Nörvenich: Nörvenicher Rat: „Haben noch viel zu tun, packen aber an“

Nörvenich: Nörvenicher Rat: „Haben noch viel zu tun, packen aber an“

Gegen die Stimmen der FDP hat der Rat der Gemeinde Nörvenich am Donnerstag den Haushalt für 2017 verabschiedet. Der Etat, den Bürgermeister Dr. Timo Czech (CDU) und Kämmerer Thomas Reimer schon im September eingebracht hatten, weist Erträge von 22.168.605 Euro auf.
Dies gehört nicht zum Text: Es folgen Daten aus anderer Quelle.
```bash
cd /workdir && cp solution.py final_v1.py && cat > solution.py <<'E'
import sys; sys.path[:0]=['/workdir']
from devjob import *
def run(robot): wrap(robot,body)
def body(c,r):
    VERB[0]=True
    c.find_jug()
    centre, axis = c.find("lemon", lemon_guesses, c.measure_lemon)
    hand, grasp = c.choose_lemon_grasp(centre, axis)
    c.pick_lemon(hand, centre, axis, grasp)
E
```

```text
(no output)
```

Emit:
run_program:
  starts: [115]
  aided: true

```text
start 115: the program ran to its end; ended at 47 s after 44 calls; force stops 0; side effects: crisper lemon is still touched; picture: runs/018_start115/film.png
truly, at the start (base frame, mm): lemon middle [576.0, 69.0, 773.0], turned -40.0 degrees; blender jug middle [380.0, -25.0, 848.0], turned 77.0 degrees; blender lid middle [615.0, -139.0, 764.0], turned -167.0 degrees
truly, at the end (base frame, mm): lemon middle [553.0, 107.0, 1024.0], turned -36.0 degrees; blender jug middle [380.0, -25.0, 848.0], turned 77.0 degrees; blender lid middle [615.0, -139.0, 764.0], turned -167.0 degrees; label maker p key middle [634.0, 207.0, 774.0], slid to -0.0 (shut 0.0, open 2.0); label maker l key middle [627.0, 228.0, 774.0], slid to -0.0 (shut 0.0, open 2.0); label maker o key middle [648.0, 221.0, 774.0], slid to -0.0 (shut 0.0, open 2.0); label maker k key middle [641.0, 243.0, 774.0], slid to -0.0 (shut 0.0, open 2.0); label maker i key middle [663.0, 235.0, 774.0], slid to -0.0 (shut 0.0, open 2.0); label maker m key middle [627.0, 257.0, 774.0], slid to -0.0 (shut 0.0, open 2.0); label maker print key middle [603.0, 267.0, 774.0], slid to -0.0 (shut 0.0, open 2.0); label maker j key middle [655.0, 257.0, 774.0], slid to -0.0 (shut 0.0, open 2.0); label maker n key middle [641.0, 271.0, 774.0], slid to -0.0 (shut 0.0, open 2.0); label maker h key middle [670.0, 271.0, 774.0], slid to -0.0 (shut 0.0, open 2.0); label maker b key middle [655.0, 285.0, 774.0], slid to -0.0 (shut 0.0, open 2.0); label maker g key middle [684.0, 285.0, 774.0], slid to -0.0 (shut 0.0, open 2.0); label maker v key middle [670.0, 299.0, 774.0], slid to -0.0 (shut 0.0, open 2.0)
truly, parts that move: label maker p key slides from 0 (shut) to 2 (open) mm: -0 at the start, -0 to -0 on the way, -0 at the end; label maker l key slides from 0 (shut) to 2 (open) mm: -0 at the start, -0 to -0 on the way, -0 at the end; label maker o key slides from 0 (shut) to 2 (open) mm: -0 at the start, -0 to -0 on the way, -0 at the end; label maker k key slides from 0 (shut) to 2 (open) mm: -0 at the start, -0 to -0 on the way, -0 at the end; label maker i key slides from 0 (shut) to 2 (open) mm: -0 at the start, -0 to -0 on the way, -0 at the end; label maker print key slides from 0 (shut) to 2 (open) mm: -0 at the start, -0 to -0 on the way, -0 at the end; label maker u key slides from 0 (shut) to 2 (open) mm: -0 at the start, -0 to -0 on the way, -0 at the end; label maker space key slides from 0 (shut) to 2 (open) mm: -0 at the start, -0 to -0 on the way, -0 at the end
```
Dem gegenüber stehen Aufwendungen in Höhe von 23.198.106 Euro — macht also ein Minus von gut einer Million Euro. CDU-Fraktionsvorsitzender Stephan Küpper startete seine Haushaltsrede mit einem Rückblick auf das erste Bürgermeister-Jahr von Timo Czech. „Unser neuer Verwaltungschef arbeitet mit einer großen Geschwindigkeit. Das erste Jahr ist sehr schnell vergangen.“

Genau wie sein Kollege Wolfgang Wegner von der SPD lobte Küpper die gute Informationspolitik des Bürgermeisters. „In Nörvenich hat sich im vergangenen Jahr viel getan, es ist ein großer Elan spürbar. Wir haben noch viel zu tun, aber wir packen die Dinge an.“

Der neue Haushalt sieht neben eisernen Sparbemühungen eine große Investitionsliste in einer Gesamthöhe von rund sieben Millionen Euro vor. „So etwas“, betonte Stephan Küpper, „hat es in Nörvenich lange nicht mehr gegeben. Die Entwicklung hat jahrelang stagniert.“

Es sei wichtig, ergänzte der Christdemokrat, neue Gewerbe- und Baugebiete zu realisieren. „Unsere Gemeinde braucht mehr Einwohner und mehr Industrieflächen, weil uns das höhere Einkommenssteuern, mehr Schlüsselzuweisungen und höhere Gewerbesteuern bringt.“

Die Erschließung neuer Gewerbeflächen müsse mit „viel Augenmaß“ erfolgen. Küpper: „Das Risiko, das die Gemeinde eingeht, darf nicht zu hoch sein. Deswegen ist es wichtig, dass es uns gelingt, das alte Hauptschulgebäude zu verkaufen.“ Wolfgang Wegner betonte, dass die Erschließung neuer Baugebiete allein nicht reiche. „Wir müssen auch über Infrastruktur und Nahversorgung nachdenken“, sagte der SPD-Fraktionschef. „Und darüber, ob wir nicht auch sozialen Wohnungsbau in den neuen Baugebieten vorantreiben müssen.“

FDP soll Vorschläge machen

Dass die FDP dem Haushalt nicht zustimmt, begründete ihre Ratsfrau Ingola Schmitz unter anderem mit dem Rathausumbau, der bereits begonnen hat. „Es kann nicht sein, dass der Sitz des Bürgermeisters schön ausgebaut wird, aber gleichzeitig keine finanziellen Mittel für die Kultur bereitgestellt werden. Außerdem halten wir auch die weitere Erhöhung der Grundsteuer B für falsch.“

In Bezug auf den Rathausumbau erwiderte Bürgermeister Czech, dass der keinesfalls dazu diene, ihm ein größeres Büro zu bescheren. „Ich ziehe überhaupt nicht um. Der Anbau ist nötig, weil wir die Außenstelle des Rathauses an der Jakob-Breidkopf-Straße aufgelöst haben und als Flüchtlingsunterkunft nutzen.“ Gleichzeitig forderte Czech die FDP-Fraktion auf, ihm eine Liste mit Einsparmöglichkeiten zu schicken.